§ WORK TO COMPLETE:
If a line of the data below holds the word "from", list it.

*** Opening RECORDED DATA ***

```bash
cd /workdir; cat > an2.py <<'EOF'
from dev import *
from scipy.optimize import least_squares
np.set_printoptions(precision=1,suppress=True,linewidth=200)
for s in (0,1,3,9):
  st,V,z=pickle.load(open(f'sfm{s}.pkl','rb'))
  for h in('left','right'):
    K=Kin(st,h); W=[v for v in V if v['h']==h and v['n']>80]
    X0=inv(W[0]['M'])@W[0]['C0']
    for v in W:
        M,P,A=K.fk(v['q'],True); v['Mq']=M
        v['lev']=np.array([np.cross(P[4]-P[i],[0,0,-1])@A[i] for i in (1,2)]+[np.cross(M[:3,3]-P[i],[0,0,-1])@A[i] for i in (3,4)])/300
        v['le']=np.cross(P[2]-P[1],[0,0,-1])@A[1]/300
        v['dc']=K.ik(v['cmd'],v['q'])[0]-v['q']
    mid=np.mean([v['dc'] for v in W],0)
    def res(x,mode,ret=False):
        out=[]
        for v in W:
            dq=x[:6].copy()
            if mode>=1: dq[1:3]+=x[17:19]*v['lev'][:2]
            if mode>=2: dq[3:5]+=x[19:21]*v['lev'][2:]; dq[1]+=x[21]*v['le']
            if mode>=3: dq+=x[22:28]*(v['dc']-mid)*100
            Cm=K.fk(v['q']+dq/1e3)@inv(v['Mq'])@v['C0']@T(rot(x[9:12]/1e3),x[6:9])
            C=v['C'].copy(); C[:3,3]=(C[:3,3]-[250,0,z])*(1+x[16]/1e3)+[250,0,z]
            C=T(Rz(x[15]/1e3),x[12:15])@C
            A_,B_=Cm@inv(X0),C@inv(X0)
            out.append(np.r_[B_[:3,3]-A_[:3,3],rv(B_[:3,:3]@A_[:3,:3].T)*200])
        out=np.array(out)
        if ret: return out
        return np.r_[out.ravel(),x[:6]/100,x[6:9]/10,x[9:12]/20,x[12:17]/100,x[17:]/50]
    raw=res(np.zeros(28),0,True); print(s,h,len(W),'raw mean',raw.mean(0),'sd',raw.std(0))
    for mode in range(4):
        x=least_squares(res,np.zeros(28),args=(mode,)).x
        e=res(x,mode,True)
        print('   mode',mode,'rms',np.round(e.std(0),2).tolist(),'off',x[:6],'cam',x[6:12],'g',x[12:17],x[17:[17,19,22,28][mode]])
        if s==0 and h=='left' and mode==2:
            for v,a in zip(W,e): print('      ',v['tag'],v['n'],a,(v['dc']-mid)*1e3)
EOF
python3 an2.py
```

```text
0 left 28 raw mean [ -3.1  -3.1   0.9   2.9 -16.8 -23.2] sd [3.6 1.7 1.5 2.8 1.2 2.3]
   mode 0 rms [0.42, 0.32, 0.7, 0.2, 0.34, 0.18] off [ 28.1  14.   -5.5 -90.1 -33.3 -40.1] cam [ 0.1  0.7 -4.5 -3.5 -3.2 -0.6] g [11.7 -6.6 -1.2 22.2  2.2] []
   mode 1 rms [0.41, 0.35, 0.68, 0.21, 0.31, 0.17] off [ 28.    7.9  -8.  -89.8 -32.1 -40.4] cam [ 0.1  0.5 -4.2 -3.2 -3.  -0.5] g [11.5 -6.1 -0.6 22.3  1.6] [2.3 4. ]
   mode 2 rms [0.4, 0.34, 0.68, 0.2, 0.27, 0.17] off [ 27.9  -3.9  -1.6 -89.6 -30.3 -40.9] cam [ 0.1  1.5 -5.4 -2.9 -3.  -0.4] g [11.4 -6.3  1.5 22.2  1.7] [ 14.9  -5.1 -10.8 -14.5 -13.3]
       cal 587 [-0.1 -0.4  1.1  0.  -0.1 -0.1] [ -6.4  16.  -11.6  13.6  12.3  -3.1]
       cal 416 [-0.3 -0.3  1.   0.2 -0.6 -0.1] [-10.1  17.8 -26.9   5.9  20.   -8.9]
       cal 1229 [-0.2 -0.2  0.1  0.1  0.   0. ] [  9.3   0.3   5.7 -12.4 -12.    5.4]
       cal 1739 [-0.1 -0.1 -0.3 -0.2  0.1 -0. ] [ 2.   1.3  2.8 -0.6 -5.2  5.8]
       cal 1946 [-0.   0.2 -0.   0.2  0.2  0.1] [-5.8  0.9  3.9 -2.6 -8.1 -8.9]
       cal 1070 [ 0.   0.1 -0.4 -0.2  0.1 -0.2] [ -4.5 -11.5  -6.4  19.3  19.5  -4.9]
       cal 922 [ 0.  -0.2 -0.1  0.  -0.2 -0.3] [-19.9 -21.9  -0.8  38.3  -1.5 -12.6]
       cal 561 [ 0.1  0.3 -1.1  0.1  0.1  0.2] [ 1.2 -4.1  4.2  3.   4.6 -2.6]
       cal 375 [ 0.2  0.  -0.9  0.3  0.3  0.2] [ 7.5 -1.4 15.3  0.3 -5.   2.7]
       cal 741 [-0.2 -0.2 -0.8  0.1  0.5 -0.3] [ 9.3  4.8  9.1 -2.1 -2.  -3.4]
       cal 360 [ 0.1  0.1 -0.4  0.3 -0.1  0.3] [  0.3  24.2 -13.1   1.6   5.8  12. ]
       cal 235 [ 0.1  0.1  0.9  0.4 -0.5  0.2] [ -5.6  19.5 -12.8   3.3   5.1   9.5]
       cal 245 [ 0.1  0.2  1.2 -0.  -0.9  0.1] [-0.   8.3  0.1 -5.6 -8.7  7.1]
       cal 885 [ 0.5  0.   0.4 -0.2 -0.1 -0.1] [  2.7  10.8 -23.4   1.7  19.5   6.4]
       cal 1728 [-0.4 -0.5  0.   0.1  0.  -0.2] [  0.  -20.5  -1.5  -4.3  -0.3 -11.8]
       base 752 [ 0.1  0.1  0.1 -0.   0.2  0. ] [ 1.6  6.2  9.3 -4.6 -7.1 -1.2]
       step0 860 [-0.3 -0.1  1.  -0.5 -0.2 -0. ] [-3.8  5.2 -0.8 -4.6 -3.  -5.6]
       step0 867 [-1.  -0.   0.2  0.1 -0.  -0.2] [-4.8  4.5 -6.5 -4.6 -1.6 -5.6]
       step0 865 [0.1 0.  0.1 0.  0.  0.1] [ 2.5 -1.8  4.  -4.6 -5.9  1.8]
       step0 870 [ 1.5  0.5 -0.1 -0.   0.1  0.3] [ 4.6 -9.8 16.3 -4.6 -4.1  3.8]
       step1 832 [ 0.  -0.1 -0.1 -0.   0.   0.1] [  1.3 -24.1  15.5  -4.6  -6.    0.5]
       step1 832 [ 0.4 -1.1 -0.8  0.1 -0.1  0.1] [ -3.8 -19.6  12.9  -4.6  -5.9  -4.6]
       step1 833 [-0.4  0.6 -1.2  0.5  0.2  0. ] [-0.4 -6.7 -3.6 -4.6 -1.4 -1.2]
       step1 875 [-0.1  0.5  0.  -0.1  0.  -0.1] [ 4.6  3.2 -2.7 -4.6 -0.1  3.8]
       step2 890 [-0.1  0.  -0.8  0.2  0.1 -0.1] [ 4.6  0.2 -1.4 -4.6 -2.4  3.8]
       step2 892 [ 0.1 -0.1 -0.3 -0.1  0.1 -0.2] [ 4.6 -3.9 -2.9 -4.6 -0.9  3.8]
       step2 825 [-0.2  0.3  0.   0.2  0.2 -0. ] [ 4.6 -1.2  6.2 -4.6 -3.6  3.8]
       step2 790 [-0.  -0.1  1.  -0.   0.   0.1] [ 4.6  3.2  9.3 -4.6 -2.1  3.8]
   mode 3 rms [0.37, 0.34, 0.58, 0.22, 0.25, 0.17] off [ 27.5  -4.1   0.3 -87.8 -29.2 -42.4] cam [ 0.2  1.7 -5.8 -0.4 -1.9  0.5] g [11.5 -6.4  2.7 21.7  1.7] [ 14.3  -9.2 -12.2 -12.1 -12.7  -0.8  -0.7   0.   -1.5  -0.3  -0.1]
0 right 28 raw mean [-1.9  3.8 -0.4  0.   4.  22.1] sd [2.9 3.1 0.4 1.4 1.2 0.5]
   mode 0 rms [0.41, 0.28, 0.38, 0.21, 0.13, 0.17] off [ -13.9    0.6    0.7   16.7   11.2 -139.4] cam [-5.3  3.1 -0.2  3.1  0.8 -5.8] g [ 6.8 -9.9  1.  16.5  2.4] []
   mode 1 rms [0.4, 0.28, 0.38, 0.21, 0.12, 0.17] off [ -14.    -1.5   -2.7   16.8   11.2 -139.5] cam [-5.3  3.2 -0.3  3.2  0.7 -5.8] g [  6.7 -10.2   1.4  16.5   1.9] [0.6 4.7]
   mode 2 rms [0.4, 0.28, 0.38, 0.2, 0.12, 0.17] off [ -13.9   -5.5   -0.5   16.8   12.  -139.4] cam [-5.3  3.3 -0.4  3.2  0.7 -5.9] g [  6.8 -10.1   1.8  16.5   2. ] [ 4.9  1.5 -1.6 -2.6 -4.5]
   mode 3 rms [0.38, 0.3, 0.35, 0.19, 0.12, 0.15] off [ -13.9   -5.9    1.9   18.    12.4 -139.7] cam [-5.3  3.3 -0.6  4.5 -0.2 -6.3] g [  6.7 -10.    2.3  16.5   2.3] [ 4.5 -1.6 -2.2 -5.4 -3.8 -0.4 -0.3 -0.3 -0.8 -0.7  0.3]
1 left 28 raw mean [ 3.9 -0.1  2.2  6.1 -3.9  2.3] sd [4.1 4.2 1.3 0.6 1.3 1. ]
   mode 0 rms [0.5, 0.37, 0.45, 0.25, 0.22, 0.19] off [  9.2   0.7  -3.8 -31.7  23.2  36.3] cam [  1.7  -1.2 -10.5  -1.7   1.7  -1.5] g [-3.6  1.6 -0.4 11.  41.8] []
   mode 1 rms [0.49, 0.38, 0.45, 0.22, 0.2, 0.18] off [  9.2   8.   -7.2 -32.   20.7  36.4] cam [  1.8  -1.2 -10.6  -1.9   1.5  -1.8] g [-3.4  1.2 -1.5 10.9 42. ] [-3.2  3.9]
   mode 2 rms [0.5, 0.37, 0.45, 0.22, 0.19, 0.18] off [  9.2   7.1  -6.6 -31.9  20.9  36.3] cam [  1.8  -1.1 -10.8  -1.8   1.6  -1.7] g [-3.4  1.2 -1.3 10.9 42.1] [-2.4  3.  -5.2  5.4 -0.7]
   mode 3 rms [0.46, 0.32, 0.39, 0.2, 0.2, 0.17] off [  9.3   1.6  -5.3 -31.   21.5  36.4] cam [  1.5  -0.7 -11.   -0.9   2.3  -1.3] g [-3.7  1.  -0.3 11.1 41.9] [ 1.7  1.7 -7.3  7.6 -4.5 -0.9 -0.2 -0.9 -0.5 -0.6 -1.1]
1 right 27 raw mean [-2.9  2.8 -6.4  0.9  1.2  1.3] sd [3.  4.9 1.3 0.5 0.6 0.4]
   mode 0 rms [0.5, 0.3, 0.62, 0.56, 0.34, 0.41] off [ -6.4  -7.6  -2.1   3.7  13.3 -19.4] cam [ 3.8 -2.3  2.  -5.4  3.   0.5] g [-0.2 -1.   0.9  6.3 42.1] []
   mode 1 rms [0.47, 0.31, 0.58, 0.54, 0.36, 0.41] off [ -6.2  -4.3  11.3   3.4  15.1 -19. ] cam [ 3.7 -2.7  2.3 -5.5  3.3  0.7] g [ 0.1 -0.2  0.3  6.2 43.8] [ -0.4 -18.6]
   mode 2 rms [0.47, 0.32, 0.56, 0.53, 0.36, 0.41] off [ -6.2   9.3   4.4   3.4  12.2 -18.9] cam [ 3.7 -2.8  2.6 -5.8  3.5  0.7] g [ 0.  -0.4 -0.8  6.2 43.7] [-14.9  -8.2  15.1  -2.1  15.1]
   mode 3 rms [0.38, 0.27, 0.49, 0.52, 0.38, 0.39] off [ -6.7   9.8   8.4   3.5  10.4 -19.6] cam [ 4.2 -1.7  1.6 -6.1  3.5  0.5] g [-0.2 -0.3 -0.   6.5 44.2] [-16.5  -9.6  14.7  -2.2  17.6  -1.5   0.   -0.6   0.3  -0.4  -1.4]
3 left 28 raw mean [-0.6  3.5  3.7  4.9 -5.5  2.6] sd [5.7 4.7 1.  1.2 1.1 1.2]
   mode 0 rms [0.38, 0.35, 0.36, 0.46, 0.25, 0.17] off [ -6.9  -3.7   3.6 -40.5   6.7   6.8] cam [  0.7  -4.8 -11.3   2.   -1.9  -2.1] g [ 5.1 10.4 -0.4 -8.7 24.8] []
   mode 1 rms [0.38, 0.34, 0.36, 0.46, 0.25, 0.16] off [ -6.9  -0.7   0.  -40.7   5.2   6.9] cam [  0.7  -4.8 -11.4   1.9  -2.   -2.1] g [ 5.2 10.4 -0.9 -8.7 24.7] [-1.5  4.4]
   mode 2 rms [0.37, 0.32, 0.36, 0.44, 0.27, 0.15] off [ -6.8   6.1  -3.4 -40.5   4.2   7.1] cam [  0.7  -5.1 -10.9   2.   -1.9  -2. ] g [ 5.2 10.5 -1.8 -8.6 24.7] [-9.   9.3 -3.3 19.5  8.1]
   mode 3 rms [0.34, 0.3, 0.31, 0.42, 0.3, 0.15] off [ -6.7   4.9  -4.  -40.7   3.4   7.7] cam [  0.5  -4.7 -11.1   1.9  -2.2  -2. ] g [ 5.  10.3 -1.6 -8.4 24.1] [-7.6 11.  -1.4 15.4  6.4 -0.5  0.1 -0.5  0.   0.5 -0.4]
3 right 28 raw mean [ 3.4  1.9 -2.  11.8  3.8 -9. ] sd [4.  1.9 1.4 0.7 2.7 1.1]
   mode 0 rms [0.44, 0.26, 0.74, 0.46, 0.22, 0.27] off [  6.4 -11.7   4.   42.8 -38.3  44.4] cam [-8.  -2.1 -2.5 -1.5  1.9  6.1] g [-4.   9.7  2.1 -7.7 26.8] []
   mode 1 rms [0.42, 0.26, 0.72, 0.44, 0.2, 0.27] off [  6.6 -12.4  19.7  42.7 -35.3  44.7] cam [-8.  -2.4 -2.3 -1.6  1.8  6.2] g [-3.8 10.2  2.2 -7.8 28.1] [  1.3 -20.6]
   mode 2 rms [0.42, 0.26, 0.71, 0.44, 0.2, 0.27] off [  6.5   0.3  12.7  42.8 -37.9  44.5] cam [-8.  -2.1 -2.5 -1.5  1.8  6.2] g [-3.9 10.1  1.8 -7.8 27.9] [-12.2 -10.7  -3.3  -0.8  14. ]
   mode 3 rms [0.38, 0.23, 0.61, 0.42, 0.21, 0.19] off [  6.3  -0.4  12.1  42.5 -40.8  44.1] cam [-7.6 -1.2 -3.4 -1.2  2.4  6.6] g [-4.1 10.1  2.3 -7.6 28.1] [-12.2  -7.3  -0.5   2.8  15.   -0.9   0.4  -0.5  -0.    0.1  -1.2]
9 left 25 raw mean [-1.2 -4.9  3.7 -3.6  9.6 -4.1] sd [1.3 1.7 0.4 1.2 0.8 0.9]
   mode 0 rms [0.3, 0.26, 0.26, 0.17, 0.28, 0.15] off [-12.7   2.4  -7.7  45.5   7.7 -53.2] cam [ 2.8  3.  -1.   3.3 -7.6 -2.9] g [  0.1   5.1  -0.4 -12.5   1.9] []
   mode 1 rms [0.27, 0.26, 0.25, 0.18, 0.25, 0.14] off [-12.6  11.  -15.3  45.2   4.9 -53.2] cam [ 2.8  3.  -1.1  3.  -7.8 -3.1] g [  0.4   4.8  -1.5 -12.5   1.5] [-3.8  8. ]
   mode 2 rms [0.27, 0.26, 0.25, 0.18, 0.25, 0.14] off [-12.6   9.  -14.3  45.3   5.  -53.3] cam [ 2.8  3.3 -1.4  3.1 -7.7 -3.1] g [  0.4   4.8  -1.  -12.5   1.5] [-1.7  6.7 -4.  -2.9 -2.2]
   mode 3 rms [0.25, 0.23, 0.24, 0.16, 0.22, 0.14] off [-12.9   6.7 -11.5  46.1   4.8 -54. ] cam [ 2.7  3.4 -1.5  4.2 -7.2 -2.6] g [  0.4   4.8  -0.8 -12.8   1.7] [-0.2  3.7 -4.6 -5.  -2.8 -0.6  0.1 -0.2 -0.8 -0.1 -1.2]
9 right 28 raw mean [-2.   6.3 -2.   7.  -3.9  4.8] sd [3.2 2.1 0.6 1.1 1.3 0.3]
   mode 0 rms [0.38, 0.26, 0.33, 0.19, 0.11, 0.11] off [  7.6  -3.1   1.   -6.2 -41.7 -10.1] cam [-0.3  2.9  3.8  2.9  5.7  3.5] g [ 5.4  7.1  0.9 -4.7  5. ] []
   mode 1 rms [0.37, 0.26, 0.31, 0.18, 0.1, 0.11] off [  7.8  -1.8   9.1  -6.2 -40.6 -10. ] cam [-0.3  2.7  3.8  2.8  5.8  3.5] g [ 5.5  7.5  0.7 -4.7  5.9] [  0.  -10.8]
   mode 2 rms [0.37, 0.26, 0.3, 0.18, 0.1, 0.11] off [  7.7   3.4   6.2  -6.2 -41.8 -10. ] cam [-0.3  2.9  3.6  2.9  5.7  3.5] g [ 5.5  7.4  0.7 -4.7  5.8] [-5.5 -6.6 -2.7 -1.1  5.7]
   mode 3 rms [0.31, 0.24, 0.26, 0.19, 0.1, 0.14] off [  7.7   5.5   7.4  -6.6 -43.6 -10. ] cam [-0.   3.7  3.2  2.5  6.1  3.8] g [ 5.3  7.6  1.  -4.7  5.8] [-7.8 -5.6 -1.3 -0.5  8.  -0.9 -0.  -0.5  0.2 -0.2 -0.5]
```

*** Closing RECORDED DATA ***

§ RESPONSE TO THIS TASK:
from dev import *
from scipy.optimize import least_squares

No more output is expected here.